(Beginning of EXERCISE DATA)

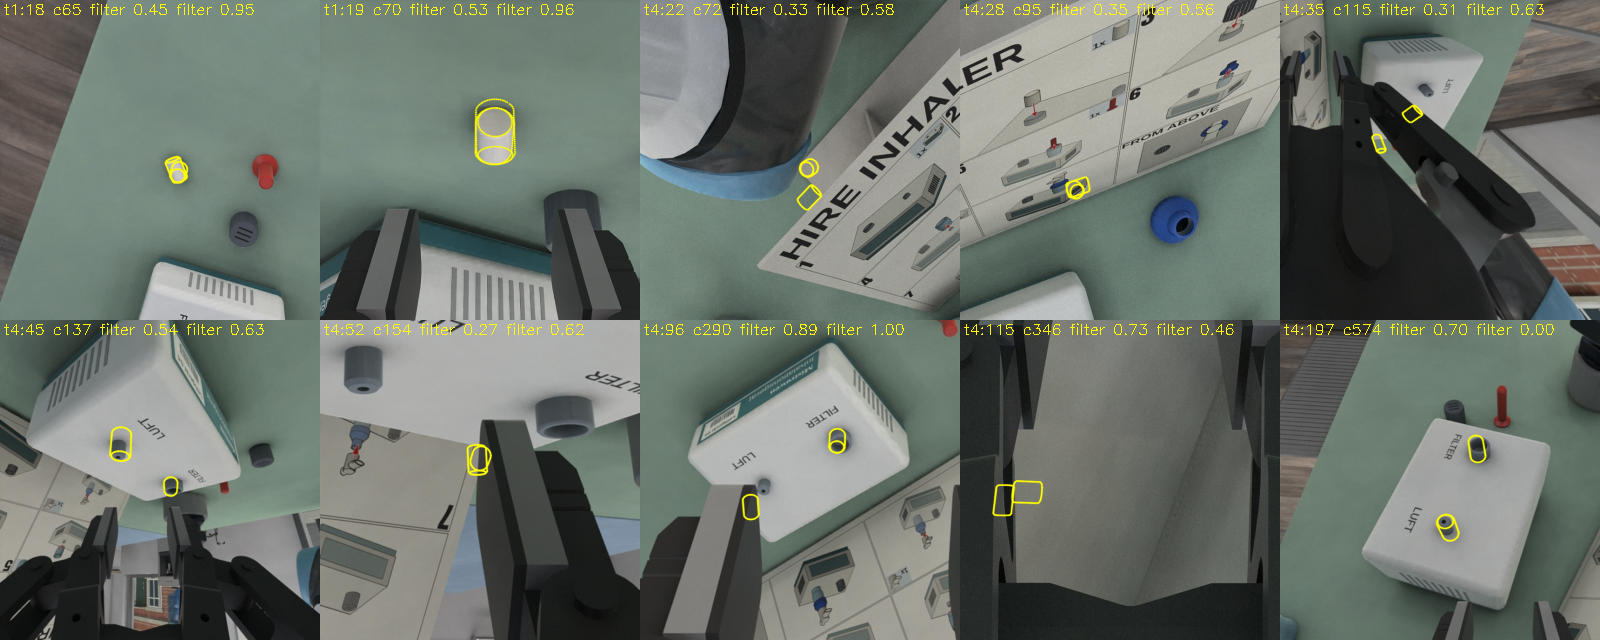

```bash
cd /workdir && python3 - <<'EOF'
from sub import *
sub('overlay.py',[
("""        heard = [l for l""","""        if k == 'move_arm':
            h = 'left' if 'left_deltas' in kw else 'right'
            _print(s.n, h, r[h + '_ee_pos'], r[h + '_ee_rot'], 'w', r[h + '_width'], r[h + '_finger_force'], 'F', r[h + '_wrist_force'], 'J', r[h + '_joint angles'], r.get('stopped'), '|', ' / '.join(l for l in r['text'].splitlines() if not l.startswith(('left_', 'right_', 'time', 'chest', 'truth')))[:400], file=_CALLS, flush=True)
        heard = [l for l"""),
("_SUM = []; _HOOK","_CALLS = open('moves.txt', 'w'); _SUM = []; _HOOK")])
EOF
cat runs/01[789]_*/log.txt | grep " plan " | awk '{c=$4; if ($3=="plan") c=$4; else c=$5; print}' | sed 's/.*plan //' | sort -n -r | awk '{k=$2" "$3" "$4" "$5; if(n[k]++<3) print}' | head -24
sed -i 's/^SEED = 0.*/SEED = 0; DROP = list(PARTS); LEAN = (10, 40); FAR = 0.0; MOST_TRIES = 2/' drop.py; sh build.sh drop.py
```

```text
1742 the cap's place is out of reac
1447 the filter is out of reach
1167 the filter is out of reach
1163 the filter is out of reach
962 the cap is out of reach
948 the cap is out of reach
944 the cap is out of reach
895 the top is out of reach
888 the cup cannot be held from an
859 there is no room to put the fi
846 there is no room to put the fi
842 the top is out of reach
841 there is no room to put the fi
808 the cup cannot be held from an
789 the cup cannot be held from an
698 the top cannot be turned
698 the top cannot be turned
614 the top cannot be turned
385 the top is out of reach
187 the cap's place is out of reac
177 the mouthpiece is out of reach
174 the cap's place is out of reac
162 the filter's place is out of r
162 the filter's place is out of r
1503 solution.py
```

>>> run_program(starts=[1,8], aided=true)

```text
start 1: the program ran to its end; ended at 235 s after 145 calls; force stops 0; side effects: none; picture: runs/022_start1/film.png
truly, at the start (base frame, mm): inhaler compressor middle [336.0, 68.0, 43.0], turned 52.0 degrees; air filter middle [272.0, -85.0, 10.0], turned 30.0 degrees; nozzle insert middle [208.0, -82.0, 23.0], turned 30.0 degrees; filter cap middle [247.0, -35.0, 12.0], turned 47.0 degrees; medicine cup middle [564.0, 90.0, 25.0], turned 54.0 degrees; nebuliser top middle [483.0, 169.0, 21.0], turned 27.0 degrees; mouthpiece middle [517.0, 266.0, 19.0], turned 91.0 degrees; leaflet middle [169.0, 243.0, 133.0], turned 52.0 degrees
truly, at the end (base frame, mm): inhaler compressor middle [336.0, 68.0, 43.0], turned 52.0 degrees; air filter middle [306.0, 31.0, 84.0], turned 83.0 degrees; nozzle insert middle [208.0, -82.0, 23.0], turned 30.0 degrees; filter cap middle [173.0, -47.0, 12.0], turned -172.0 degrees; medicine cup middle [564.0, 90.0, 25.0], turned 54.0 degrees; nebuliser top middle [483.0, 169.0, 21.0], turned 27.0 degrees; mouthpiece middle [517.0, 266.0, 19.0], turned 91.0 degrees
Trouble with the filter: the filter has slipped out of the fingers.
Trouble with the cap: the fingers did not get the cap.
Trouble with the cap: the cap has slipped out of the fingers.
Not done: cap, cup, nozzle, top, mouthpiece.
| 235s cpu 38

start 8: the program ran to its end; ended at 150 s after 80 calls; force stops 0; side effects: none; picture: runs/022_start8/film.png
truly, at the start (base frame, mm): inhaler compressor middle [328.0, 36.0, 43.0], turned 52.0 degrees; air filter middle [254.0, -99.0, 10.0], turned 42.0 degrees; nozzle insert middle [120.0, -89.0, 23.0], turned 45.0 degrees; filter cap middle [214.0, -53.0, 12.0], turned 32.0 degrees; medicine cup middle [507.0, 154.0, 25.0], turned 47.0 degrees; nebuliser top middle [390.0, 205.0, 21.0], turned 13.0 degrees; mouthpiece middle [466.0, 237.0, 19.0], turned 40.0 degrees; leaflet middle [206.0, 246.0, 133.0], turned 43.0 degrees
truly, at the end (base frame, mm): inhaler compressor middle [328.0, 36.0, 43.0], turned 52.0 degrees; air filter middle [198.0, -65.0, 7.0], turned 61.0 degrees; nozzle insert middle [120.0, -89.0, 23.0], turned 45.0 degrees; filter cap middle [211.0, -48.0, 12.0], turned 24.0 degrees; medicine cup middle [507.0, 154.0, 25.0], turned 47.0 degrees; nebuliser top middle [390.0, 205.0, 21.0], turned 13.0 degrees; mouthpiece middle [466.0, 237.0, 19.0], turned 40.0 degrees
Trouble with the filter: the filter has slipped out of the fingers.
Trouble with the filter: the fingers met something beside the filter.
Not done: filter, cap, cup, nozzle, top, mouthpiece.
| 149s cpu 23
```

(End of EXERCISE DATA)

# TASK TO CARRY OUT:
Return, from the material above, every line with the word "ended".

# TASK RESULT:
start 1: the program ran to its end; ended at 235 s after 145 calls; force stops 0; side effects: none; picture: runs/022_start1/film.png
start 8: the program ran to its end; ended at 150 s after 80 calls; force stops 0; side effects: none; picture: runs/022_start8/film.png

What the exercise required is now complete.